Ten days into our altered lifestyle in the northwest. Besides the physical part of getting settled, accepting that we really did not reduce our possessions enough, there's much to experience--in addition to our family. Last week we went to orientation for SSI, Senior Studies Initiative, sponsored by the local community college. We'd enjoyed a couple of their "Current Events" meetings last winter on our "deciding" visit. There are six sites around town, only one close by.
It took place in Lake Oswego, very leafy with big houses; I wondered how people get there without a car. Intrigued that one of the groups has a presentation scheduled on Emma Goldman. Looking forward to that. Today, after a trip to an ENT doctor (nose-bleeding is my dramatic response to the move), I mentioned to Ron that our time so far has felt very suburban. Must get out of the car soon, take mass transit buses and light rail which are very available from our place.
Saturday we stopped by the Belmont Street Fair, an annual explosion of hippie-dom plus eviro and neighborhood consciousness. Not the only one, of course; the city is filled this time of year with celebration, fruit festivals. Young people come to several parts of Portland for the lifestyle of music and tatoos, live alongside young families who sort of like that atmosphere. This is the world we know from visiting our daughter in a nearby neighborhood.
Yesterday I went to the Terwilliger Users Group (TUG to insiders) and was amazed by how many people were there. Must have been forty, men and women. A woman gave a talk about Facebook which I was pleased to hear. Each of our children, different as the
y are from one another, is now on it. When I had dinner in New York before we left with Lisa Daehlin, the soprano/knitter, she told me I ought to consider it for the Condom Amulet project. It's thanks to her that there's a group for it on Ravelry but Facebook does have some perks not available there.
The staff tech person (how cool is that?) for Terwilliger Plaza had mentioned there were a couple of other folks with blogs living here, so I asked if the internal website might list them. It's going to happen. This is very different from New York City where I never met another blogger near my advanced age.
Tonight another Plaza activity, "Victory for Woman Suffrage in Oregon," a talk with great slides by Dr. Kimberly Jensen of Western Oregon University. I have been too east-coast-centric about women's studies; was surprised by many western states voted to give women the vote ahead of the opposite coast. Portland was a leader in moving the Oregon legistlature to do in 1912--on the sixth try and pioneered less ladylike approaches with mass advertising and public displays. In her recent book, Minerva, Mobilizing Women in the First World War, Jensen has written about Dr. Esther Lovejoy, a Portland physician and local leader in women's rights, who was an Army doctor.

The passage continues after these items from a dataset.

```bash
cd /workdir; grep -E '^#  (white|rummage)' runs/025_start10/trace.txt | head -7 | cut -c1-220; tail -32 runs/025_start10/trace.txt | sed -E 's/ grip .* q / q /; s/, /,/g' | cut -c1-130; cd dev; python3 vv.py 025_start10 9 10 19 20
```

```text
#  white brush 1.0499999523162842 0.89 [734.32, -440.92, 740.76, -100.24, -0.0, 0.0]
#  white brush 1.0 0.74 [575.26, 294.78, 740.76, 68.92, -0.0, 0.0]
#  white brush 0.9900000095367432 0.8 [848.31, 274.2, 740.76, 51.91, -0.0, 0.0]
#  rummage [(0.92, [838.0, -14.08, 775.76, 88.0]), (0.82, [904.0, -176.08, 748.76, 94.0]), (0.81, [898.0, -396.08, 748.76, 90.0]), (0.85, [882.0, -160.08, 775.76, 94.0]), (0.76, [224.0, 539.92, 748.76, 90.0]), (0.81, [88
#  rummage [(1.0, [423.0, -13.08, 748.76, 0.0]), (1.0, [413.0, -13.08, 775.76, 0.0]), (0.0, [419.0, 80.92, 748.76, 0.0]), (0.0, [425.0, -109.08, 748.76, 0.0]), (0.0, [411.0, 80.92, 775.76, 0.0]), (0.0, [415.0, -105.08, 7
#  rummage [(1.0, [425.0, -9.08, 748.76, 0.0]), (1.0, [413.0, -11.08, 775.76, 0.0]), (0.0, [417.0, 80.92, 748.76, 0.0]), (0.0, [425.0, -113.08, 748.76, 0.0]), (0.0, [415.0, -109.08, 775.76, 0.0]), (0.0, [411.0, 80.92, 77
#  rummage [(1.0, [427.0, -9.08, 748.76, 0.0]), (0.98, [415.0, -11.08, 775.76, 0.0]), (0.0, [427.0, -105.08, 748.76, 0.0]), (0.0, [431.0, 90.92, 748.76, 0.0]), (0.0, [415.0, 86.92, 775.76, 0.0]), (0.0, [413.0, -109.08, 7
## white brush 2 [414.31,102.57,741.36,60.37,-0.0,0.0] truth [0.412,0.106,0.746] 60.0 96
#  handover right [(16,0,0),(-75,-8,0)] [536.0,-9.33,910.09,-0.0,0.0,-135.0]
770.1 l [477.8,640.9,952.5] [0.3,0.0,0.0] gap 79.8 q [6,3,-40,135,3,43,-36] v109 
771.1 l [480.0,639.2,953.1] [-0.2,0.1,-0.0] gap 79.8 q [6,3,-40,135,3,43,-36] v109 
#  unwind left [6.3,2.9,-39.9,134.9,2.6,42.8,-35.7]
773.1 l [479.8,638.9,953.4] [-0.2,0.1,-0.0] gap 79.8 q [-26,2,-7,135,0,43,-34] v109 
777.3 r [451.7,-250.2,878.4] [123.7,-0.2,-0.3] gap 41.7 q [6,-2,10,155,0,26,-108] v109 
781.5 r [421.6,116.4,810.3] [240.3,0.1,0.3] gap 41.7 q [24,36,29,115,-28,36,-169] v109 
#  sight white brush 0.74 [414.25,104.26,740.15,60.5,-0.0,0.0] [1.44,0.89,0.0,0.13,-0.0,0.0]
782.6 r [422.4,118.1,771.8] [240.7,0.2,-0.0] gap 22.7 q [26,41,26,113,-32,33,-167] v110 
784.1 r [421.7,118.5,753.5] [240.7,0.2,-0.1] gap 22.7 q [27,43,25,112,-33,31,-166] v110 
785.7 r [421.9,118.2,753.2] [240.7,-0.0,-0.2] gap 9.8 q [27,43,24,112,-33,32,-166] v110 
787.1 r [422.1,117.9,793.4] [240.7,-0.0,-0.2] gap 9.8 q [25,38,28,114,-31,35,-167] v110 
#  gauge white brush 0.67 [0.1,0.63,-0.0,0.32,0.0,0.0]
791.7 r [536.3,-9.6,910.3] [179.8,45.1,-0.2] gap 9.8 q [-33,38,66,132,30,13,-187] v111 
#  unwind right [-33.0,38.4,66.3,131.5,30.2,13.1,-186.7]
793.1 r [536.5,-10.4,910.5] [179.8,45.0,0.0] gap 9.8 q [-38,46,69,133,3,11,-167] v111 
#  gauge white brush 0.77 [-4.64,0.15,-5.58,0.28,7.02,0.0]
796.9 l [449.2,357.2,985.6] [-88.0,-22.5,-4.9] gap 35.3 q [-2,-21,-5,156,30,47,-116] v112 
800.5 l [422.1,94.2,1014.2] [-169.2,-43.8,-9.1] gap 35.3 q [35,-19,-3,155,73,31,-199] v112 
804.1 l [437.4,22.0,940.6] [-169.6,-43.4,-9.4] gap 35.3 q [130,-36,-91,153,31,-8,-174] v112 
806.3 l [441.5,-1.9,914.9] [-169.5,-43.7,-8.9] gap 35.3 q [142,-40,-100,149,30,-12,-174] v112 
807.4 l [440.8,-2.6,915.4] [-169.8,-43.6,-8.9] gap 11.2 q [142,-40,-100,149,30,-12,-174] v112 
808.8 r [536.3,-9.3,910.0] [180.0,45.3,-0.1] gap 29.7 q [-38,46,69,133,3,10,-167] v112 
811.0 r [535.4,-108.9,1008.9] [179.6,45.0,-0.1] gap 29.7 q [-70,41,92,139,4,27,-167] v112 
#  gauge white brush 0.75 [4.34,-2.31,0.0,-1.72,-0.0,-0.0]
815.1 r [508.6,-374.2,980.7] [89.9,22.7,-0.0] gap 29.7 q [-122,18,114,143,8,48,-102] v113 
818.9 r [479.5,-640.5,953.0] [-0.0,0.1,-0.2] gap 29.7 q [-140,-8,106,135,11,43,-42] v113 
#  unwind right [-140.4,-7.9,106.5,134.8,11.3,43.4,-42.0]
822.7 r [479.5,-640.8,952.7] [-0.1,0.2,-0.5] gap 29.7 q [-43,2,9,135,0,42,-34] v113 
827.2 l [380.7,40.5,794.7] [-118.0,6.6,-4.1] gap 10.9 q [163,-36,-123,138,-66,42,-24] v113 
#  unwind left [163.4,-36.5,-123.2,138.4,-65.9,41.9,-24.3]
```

For the coming 2012 centennial of woman suffrage in Oregon, here's a link to an active committee gathering ideas and material--particularly interested in finding photos and letters from the period.
Zoe, our granddaughter, on a brief visit to our apartment, announced in her four-year-old way (birthday party last Saturday), "What a mess!" One day we hope to present a better model to our descendants. If we can only figure out where to hang all the pictures, stow the books.